TOKYO — Midsize foreign-affiliated life insurers in Japan are becoming acquisition targets.
One trend at play is the diminishing prospects for growth of Japan’s market as the country’s population shrinks. Elsewhere, regulations are playing into the hands of acquisitors — U.S. and European regulators are getting strict with their own industries, causing insurers based in those markets to rein in their overseas operations.
Nippon Life Insurance is in the final stages of acquiring MassMutual Life Insurance, the Japanese unit of U.S. insurer MassMutual Financial Group. Earlier, FWD Group of Hong Kong acquired AIG Fuji Life Insurance, a midsize foreign-affiliated insurer operating in Japan.
Foreign life insurers acquired a number of Japanese companies that ran into financial trouble following the bursting of the bubble economy in the late 1990s and needed foreign capital to stay afloat. The foreign-affiliated companies include: GE Edison Life Insurance, established to take over contracts from collapsed Toho Mutual Life Insurance and now called Gibraltar Life Insurance; U.S.-affiliated Prudential Life Insurance, which absorbed Aoba Life Insurance that was founded to assume contracts from failed Nissan Life Insurance; and AXA Group of France, which made Nippon Dantai Life Insurance a subsidiary.
MassMutual’s Japanese business was derived from Heiwa Life Insurance, which accepted an injection of capital from an American company.
American insurer Aflac, known for its cancer coverage, and other foreign-affiliated companies have kept expanding by emphasizing differences from their Japanese counterparts.
Nippon Life is finalizing negotiations to acquire a majority of MassMutual for an estimated 100 billion yen ($886 million) to 200 billion yen. The deal would be the first major acquisition involving life insurers operating in Japan since Nippon Life’s purchase of Mitsui Mutual Life Insurance for 280 billion yen in 2015.
Following the acquisition of Mitsui Mutual — strong at selling through representatives — Nippon Life wants MassMutual’s over-the-counter bank sales to bolster operations via multiple sales channels.
“No decision has been made on the [acquisition], though we are conducting studies both at home and abroad,” Nippon Life said Thursday.
In recent years, foreign-affiliated insurers have increasingly been reducing operations in Japan or pulling out of the market entirely. For example, Allianz Life Insurance Japan stopped accepting new contracts in 2012, while Hartford Life Insurance sold all of its shares to Orix Life Insurance in 2015.
American International Group, bailed out by the U.S. government following the global financial crisis, sold its entire stake in AIG Fuji Life to FWD Group.
The life insurance market is growing more slowly in Japan than elsewhere in Asia. Negative interest rates introduced by the Bank of Japan are also hindering insurance companies.
Lately, many major American and European insurers are scaling down overseas operations in a bid to raise their net worth ratios, which are measures of solvency. As long as the Japanese market remains stagnant, they may retreat altogether.
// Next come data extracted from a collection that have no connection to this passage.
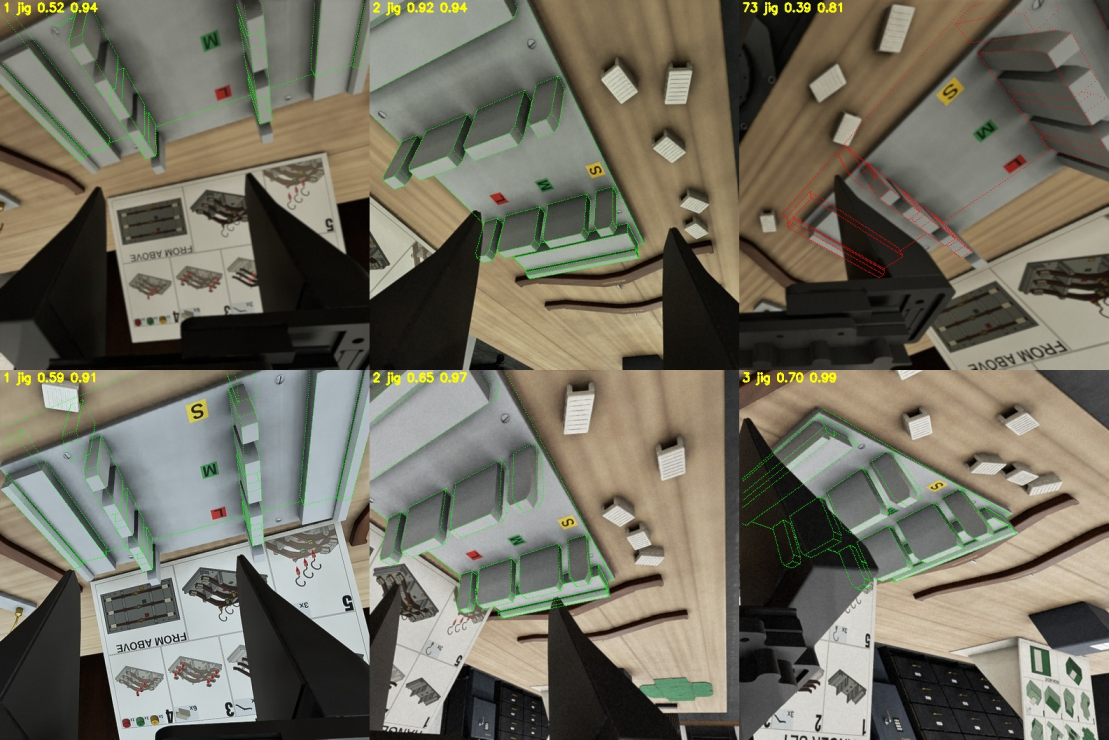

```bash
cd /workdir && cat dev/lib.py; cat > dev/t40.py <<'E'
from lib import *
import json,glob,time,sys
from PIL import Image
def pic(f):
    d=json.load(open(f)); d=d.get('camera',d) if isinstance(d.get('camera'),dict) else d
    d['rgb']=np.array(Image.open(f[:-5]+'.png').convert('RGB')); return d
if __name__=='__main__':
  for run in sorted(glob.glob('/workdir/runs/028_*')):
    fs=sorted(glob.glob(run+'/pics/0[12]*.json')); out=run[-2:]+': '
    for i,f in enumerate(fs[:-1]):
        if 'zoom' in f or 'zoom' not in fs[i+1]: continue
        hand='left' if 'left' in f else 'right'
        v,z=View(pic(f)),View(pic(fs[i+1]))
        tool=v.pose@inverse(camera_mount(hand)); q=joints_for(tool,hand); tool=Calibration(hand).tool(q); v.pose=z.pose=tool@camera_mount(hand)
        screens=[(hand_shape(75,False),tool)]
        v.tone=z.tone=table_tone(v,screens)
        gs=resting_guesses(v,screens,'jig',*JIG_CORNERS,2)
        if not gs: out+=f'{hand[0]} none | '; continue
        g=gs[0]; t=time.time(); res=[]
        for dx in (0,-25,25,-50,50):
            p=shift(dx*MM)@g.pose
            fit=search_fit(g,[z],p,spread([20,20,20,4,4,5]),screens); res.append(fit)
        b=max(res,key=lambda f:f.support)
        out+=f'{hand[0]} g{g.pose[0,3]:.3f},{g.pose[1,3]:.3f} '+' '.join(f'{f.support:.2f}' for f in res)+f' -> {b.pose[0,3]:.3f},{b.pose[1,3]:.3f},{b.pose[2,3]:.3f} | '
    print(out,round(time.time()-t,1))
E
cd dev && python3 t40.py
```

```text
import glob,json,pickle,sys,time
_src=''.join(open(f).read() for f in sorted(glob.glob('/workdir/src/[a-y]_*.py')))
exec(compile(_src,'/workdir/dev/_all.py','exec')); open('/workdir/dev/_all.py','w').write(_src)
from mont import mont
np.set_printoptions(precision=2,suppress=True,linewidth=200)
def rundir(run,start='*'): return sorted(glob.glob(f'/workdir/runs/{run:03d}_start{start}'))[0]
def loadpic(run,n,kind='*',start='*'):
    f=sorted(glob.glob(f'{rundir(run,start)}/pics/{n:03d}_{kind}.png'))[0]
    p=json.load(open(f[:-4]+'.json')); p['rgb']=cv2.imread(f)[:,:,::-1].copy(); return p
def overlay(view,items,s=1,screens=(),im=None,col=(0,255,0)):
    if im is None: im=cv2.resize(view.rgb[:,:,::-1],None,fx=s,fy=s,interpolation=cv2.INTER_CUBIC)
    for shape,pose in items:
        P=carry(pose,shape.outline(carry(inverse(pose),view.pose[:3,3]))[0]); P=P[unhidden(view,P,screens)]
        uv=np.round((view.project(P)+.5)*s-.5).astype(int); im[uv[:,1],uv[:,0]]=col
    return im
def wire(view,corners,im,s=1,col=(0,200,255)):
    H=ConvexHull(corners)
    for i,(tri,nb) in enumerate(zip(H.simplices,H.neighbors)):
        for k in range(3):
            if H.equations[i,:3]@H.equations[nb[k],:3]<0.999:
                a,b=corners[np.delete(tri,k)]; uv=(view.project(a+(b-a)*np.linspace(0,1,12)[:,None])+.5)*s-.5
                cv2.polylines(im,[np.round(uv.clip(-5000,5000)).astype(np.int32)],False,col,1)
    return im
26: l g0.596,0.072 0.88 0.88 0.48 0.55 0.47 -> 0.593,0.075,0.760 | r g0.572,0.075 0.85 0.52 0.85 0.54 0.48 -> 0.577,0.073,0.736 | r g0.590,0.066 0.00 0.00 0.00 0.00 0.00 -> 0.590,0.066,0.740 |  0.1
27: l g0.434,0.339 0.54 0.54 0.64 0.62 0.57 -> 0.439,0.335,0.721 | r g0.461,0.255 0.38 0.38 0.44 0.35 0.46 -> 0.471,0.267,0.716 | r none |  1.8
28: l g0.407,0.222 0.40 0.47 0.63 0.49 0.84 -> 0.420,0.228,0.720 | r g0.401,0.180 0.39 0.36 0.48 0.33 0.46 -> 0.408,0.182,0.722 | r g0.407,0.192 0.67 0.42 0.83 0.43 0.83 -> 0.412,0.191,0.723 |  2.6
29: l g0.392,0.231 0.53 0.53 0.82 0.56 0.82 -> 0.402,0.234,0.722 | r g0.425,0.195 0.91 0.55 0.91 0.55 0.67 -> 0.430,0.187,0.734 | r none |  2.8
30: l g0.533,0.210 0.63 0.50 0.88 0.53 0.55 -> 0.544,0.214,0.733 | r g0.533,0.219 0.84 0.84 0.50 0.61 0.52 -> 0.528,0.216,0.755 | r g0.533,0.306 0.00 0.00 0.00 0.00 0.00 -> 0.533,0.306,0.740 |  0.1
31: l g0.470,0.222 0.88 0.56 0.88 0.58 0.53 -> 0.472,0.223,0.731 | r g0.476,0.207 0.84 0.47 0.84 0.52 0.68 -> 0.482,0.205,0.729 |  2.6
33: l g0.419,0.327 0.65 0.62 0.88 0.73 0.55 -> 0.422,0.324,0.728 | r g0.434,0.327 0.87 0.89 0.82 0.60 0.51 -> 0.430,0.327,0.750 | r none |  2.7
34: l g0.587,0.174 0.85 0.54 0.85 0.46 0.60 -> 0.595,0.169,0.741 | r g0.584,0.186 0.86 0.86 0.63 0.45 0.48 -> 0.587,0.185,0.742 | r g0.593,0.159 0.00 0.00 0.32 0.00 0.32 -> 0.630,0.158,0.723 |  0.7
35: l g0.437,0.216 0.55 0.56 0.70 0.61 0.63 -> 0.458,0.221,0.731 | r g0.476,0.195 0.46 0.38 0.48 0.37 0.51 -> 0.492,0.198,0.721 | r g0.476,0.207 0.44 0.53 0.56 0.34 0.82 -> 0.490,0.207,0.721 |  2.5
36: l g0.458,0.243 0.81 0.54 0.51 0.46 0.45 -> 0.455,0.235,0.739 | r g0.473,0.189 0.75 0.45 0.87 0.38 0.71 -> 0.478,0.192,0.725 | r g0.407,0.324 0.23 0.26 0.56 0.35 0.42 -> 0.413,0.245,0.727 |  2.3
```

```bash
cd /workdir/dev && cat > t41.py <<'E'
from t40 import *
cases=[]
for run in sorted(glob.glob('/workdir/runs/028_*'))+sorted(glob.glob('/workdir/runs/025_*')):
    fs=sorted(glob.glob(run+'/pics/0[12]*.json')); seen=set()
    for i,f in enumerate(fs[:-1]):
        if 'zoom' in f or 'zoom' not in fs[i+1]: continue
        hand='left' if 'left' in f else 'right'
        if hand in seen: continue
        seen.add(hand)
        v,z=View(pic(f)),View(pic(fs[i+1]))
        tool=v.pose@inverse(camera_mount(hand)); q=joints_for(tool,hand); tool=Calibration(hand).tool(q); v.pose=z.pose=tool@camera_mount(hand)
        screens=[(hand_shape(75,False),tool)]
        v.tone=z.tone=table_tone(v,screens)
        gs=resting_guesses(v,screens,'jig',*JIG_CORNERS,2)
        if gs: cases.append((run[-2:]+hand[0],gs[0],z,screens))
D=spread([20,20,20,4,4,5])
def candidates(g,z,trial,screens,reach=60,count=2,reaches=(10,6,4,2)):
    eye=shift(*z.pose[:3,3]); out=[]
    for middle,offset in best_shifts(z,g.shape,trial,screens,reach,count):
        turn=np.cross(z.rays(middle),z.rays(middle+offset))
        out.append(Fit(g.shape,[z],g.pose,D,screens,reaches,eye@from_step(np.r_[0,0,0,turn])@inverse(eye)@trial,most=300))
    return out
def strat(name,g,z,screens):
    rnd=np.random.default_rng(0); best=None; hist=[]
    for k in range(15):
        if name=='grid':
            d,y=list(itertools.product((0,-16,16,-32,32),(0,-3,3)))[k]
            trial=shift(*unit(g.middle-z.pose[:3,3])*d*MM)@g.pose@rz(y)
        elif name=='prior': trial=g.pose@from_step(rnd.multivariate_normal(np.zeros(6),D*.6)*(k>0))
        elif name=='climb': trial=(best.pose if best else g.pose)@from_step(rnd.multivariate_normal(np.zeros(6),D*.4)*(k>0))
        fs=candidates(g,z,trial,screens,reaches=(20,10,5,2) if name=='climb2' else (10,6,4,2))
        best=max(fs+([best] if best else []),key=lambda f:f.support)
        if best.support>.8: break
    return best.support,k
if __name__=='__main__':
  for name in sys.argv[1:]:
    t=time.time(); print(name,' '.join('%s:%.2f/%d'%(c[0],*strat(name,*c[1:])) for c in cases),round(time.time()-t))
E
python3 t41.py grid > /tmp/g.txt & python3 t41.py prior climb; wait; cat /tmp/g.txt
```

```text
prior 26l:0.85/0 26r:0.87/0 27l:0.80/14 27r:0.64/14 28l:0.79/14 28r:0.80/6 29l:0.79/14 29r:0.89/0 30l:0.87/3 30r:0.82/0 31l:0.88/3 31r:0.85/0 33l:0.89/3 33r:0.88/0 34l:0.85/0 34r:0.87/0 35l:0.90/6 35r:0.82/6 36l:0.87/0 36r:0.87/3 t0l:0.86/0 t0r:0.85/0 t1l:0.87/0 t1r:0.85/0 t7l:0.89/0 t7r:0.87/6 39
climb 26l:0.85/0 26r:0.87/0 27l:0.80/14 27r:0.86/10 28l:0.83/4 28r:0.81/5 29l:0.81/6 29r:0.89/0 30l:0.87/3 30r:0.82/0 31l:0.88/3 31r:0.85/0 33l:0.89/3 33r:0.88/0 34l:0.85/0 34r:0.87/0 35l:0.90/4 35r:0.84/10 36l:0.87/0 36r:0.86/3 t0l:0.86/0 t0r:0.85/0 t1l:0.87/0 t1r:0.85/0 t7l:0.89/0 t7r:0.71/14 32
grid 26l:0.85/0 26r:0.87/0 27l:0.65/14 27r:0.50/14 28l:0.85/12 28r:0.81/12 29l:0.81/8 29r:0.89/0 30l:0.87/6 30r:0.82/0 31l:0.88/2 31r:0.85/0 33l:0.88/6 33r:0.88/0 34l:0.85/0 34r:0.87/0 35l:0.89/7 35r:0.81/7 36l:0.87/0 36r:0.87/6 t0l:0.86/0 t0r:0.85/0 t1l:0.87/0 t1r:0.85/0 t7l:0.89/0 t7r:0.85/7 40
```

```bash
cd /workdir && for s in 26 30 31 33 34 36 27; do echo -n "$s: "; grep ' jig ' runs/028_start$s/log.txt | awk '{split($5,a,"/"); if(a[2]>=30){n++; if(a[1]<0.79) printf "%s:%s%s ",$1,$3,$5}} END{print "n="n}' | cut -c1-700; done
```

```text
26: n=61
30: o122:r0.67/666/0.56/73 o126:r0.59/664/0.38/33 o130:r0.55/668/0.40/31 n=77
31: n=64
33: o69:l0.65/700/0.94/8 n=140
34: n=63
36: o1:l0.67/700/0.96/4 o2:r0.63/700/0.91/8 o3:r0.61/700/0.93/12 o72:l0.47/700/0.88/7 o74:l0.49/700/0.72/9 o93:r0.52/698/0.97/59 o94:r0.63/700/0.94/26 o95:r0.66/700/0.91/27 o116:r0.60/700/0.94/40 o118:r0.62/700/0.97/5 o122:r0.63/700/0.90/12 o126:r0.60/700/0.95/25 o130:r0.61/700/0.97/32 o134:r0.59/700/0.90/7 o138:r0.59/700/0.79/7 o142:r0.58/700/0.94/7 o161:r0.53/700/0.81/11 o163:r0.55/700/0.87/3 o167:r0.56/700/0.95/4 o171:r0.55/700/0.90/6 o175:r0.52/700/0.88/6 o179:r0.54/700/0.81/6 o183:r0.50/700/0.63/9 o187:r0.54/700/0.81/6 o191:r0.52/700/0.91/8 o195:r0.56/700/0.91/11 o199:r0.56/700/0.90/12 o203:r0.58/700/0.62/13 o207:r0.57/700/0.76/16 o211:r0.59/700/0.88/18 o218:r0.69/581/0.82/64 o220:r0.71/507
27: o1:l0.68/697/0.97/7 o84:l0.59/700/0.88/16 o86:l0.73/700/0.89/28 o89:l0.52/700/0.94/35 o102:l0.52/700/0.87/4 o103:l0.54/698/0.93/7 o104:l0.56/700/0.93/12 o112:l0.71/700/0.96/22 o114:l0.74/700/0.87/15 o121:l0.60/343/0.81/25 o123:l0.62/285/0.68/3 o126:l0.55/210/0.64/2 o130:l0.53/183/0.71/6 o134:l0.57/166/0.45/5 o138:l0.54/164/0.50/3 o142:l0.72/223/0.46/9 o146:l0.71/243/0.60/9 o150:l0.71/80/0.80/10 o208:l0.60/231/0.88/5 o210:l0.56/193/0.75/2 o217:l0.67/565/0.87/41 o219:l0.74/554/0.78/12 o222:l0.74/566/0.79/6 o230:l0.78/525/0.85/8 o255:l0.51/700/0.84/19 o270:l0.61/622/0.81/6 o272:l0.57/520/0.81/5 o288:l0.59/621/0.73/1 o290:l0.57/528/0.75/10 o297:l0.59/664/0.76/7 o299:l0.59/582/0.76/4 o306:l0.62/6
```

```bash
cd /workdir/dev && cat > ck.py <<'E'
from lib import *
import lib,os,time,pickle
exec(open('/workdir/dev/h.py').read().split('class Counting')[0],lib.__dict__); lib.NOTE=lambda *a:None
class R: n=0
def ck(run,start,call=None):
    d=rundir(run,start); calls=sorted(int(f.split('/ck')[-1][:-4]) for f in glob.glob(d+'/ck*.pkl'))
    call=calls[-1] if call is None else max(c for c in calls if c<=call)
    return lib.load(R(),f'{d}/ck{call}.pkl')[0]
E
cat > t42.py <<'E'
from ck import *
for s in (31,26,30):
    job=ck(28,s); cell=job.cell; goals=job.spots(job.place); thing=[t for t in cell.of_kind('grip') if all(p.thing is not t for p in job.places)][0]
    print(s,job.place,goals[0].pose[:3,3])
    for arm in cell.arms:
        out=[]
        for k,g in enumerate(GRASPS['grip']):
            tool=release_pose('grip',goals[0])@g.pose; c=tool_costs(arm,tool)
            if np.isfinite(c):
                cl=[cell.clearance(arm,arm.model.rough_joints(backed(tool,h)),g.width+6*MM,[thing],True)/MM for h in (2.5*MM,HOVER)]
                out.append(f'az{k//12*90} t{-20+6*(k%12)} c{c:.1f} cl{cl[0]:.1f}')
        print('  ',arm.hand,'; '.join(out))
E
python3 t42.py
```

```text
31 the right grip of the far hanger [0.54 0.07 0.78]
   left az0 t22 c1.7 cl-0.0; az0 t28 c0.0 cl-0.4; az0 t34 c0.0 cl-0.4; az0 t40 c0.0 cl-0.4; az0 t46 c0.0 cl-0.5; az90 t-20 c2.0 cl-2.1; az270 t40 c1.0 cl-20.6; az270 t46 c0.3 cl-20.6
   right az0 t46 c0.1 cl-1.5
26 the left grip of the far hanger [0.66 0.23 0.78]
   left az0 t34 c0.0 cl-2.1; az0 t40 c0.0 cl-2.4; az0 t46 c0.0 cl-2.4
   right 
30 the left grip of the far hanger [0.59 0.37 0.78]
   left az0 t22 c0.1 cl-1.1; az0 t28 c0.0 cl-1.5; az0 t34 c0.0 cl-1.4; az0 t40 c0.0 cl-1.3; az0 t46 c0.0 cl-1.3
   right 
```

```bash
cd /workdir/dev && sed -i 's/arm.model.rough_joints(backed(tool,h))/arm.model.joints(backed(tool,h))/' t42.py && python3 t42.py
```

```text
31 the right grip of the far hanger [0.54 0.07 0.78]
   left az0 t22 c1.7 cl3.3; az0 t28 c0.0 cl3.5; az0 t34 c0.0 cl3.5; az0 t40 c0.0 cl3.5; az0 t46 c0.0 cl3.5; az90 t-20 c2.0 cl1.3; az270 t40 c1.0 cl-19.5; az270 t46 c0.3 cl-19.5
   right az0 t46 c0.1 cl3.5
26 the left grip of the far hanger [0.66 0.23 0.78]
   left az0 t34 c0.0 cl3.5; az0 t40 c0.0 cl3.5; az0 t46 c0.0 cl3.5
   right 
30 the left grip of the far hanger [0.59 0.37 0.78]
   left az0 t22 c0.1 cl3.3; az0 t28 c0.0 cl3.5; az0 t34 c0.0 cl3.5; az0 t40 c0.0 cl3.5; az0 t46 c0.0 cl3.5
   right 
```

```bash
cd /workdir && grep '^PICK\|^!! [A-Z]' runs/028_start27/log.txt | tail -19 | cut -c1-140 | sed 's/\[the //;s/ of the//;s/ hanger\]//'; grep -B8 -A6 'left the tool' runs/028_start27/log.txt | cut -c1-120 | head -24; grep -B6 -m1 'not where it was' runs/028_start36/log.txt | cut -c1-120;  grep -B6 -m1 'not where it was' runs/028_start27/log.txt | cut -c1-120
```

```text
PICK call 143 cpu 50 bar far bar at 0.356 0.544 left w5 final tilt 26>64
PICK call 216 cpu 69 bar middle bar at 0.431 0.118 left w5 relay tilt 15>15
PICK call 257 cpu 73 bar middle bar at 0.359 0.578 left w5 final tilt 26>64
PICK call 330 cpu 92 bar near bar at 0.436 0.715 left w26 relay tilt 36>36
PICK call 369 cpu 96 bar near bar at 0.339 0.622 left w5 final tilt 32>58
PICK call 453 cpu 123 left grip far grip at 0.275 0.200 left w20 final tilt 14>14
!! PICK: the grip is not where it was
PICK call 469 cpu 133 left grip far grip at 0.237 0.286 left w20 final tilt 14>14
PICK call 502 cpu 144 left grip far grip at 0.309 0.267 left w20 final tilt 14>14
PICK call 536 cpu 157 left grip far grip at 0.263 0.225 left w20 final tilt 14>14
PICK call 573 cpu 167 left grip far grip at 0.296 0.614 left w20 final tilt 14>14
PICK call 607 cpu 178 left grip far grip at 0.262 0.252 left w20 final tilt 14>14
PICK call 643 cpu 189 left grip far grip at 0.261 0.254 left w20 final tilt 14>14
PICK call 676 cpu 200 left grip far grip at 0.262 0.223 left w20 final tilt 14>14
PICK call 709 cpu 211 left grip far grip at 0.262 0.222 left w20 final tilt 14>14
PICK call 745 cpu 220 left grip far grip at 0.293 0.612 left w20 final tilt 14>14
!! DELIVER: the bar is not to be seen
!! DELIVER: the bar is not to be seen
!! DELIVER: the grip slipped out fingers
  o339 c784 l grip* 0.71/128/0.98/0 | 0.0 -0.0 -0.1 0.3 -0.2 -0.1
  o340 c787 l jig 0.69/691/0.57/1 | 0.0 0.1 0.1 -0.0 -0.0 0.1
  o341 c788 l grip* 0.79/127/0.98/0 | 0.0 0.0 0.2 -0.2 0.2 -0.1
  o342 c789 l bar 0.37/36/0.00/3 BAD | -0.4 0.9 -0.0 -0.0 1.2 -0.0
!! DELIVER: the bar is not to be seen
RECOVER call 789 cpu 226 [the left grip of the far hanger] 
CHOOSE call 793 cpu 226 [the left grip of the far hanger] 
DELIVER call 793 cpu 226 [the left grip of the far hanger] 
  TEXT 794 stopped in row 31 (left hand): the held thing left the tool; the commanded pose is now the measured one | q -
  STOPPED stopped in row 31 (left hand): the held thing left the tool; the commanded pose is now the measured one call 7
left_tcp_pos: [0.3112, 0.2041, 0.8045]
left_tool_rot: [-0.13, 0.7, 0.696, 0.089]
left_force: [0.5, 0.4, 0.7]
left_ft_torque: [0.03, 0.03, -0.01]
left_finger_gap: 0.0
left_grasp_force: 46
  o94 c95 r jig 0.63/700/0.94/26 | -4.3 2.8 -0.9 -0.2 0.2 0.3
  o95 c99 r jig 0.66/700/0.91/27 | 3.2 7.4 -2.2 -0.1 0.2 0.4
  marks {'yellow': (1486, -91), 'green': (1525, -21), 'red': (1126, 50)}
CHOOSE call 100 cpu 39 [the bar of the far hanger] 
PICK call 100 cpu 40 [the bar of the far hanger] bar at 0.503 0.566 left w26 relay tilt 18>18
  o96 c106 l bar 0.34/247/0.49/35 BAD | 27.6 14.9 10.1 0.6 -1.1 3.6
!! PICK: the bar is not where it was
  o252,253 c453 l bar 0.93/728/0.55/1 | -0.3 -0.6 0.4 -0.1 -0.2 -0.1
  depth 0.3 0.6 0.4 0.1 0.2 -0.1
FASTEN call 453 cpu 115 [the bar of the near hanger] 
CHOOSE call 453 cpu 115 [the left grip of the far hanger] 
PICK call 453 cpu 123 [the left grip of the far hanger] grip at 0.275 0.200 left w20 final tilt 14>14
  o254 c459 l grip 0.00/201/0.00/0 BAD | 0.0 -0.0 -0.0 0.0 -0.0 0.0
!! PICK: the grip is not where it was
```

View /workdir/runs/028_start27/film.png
In contrast, big Japanese insurers are expected to expand operations to offset falling profitability. Witnessing Nippon Life’s aggressive acquisition strategy, other large insurers are likely to counter with moves of their own.
According to an executive at FWD Group, a rare buyer among foreign-affiliated insurers, the company is expecting growth thanks to its distinctive policies, as Japan is the world’s second largest market.
Negative rate impact
In 2001, Japan lifted the ban on over-the-counter insurance sales at banks, after which the number of policies allowed through the channel began to gradually increase. All controls were lifted in 2007.
Foreign insurers were attracted to Japan as yen-denominated, single-payment whole life insurance became popular for managing retirement money. But the BOJ’s negative interest rate policy adopted in 2016 dampened their interest. Many of them stopped offering yen-denominated policies for fear of negative spreads due to falling yields on government bonds, or else lowered guaranteed returns.
As a result, OTC sales of insurance plunged to around 4 trillion yen in fiscal 2016 from the previous year’s 7 trillion, according to an estimate by Nikkei Inc.
With yen-denominated insurance losing its appeal, Meiji Yasuda Life Insurance and other domestic insurers began to offer foreign currency-denominated policies, hitting MassMutual hard. In addition, increasing sales by Japanese insurers — helped along by strong ties with banks — have steadily eaten away at MassMutual.
Domestic insurers used to be cautious of OTC sales, fearing they would adversely affect their marketing through sales representatives. But this has drastically changed since OTC sales were permitted, with Dai-ichi Life Holdings and others establishing subsidiaries to promote the practice. In the April-June quarter of 2017, foreign currency-denominated polices accounted for more than 70% of OTC sales.
Nippon Life decided to acquire MassMutual possibly in expectation that the OTC market will expand.
The insurer, which used to be opposed to OTC sales, has fallen behind in offering foreign currency-denominate policies. The new acquisition may help its product line and, ultimately, allow the company to catch up.